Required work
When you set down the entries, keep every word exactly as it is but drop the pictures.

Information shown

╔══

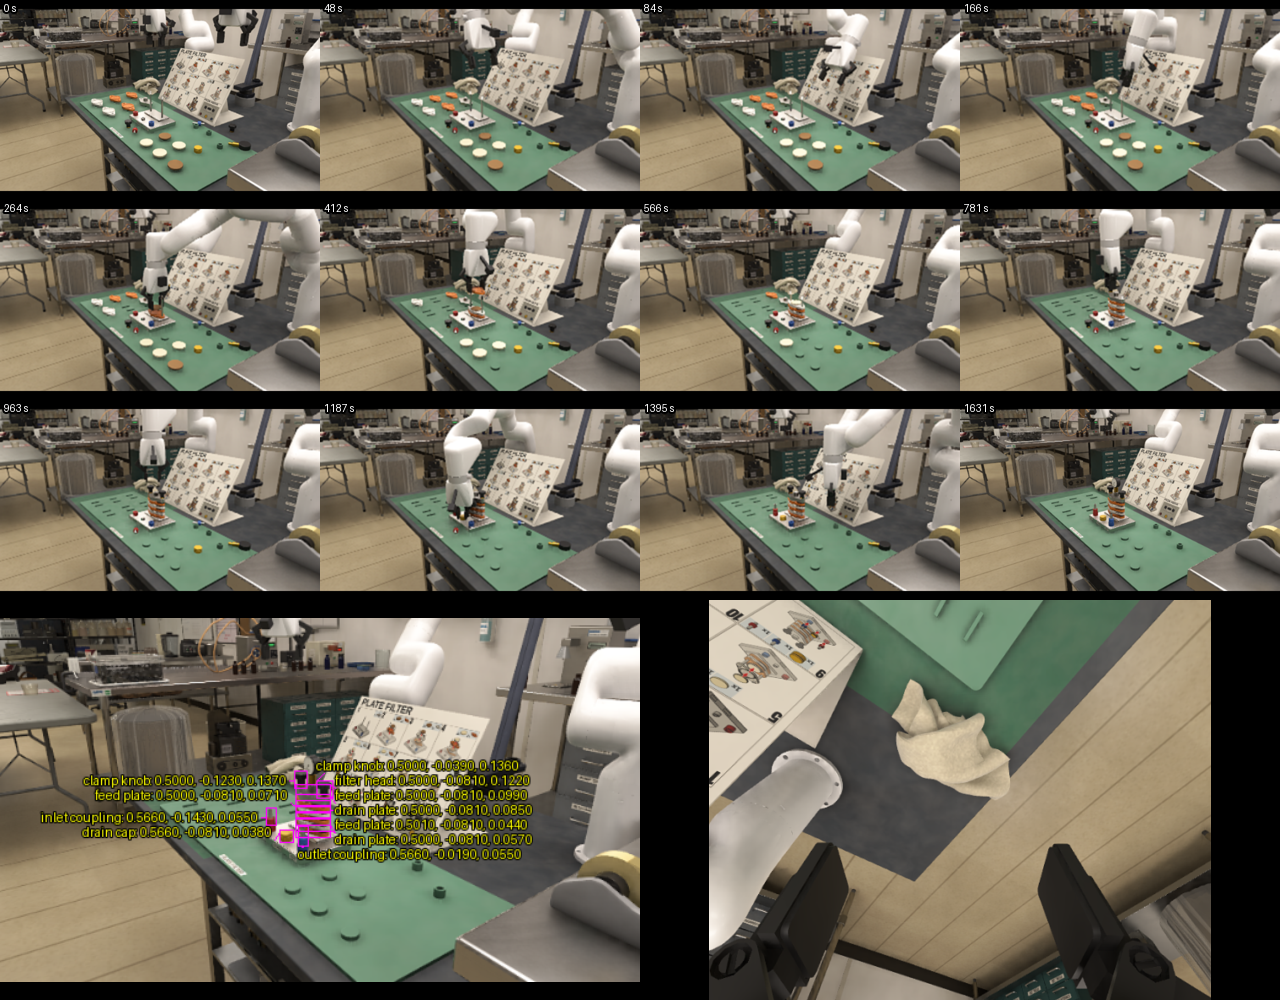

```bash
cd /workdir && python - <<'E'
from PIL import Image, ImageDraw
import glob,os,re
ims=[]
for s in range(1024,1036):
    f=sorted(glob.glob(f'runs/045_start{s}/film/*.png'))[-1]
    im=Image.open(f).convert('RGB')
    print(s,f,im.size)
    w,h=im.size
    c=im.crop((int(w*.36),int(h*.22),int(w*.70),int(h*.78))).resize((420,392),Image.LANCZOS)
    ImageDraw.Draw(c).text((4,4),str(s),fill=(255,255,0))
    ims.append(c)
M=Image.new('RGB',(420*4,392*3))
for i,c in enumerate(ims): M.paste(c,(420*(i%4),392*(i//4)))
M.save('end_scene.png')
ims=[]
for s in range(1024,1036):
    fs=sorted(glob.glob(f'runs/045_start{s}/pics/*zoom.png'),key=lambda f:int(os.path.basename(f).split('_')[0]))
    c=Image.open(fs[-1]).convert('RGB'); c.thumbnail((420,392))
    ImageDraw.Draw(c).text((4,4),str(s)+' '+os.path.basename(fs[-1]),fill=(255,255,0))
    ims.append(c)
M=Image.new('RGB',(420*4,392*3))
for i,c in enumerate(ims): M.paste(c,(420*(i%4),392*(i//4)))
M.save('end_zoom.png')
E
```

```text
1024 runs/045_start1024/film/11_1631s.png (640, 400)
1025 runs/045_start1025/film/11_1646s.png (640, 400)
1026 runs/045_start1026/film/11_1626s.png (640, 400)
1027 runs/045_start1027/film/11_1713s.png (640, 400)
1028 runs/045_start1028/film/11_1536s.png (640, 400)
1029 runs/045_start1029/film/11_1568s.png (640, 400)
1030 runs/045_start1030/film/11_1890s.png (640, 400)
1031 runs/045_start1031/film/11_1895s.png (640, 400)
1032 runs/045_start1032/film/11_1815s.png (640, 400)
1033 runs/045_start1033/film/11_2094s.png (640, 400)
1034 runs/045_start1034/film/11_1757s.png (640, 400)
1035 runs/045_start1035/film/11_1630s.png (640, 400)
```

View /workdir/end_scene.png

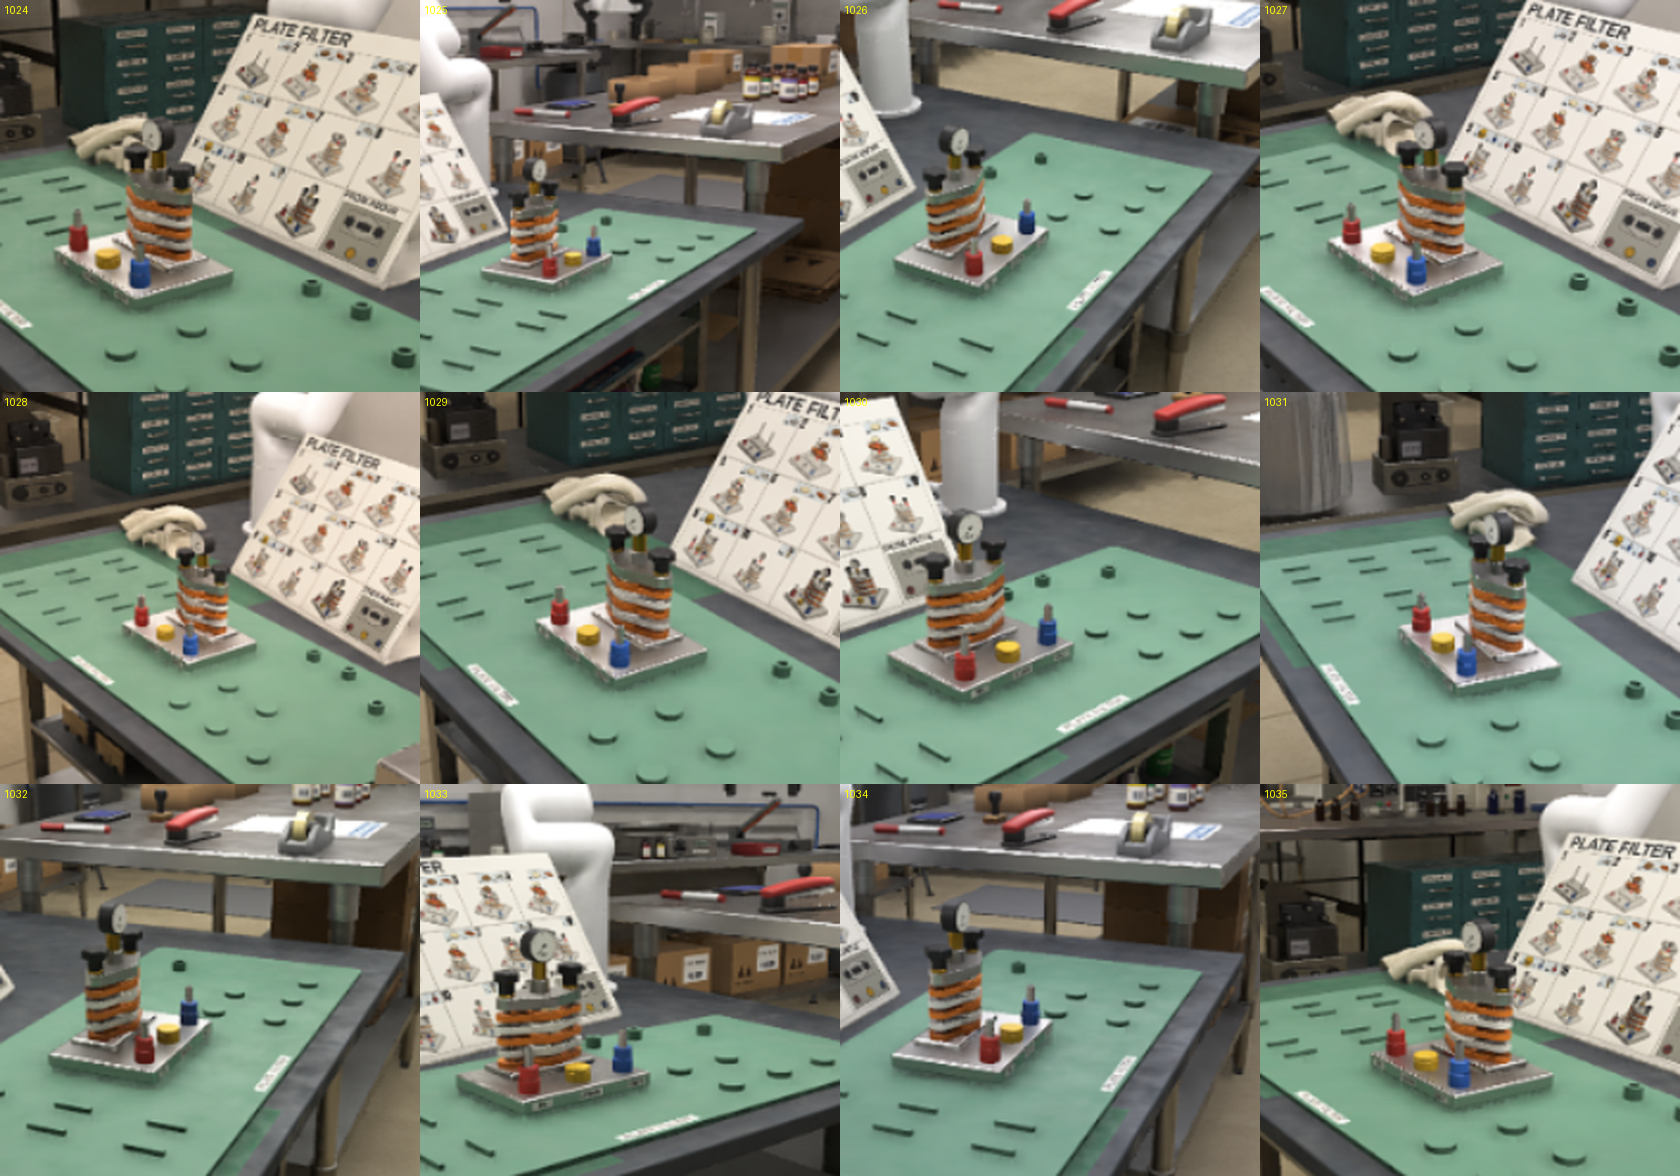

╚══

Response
```bash
cd /workdir && python - <<'E'
from PIL import Image, ImageDraw
import glob,os,re
ims=[]
for s in range(1024,1036):
    f=sorted(glob.glob(f'runs/045_start{s}/film/*.png'))[-1]
    im=Image.open(f).convert('RGB')
    print(s,f,im.size)
    w,h=im.size
    c=im.crop((int(w*.36),int(h*.22),int(w*.70),int(h*.78))).resize((420,392),Image.LANCZOS)
    ImageDraw.Draw(c).text((4,4),str(s),fill=(255,255,0))
    ims.append(c)
M=Image.new('RGB',(420*4,392*3))
for i,c in enumerate(ims): M.paste(c,(420*(i%4),392*(i//4)))
M.save('end_scene.png')
ims=[]
for s in range(1024,1036):
    fs=sorted(glob.glob(f'runs/045_start{s}/pics/*zoom.png'),key=lambda f:int(os.path.basename(f).split('_')[0]))
    c=Image.open(fs[-1]).convert('RGB'); c.thumbnail((420,392))
    ImageDraw.Draw(c).text((4,4),str(s)+' '+os.path.basename(fs[-1]),fill=(255,255,0))
    ims.append(c)
M=Image.new('RGB',(420*4,392*3))
for i,c in enumerate(ims): M.paste(c,(420*(i%4),392*(i//4)))
M.save('end_zoom.png')
E
```

```text
1024 runs/045_start1024/film/11_1631s.png (640, 400)
1025 runs/045_start1025/film/11_1646s.png (640, 400)
1026 runs/045_start1026/film/11_1626s.png (640, 400)
1027 runs/045_start1027/film/11_1713s.png (640, 400)
1028 runs/045_start1028/film/11_1536s.png (640, 400)
1029 runs/045_start1029/film/11_1568s.png (640, 400)
1030 runs/045_start1030/film/11_1890s.png (640, 400)
1031 runs/045_start1031/film/11_1895s.png (640, 400)
1032 runs/045_start1032/film/11_1815s.png (640, 400)
1033 runs/045_start1033/film/11_2094s.png (640, 400)
1034 runs/045_start1034/film/11_1757s.png (640, 400)
1035 runs/045_start1035/film/11_1630s.png (640, 400)
```

View /workdir/end_scene.png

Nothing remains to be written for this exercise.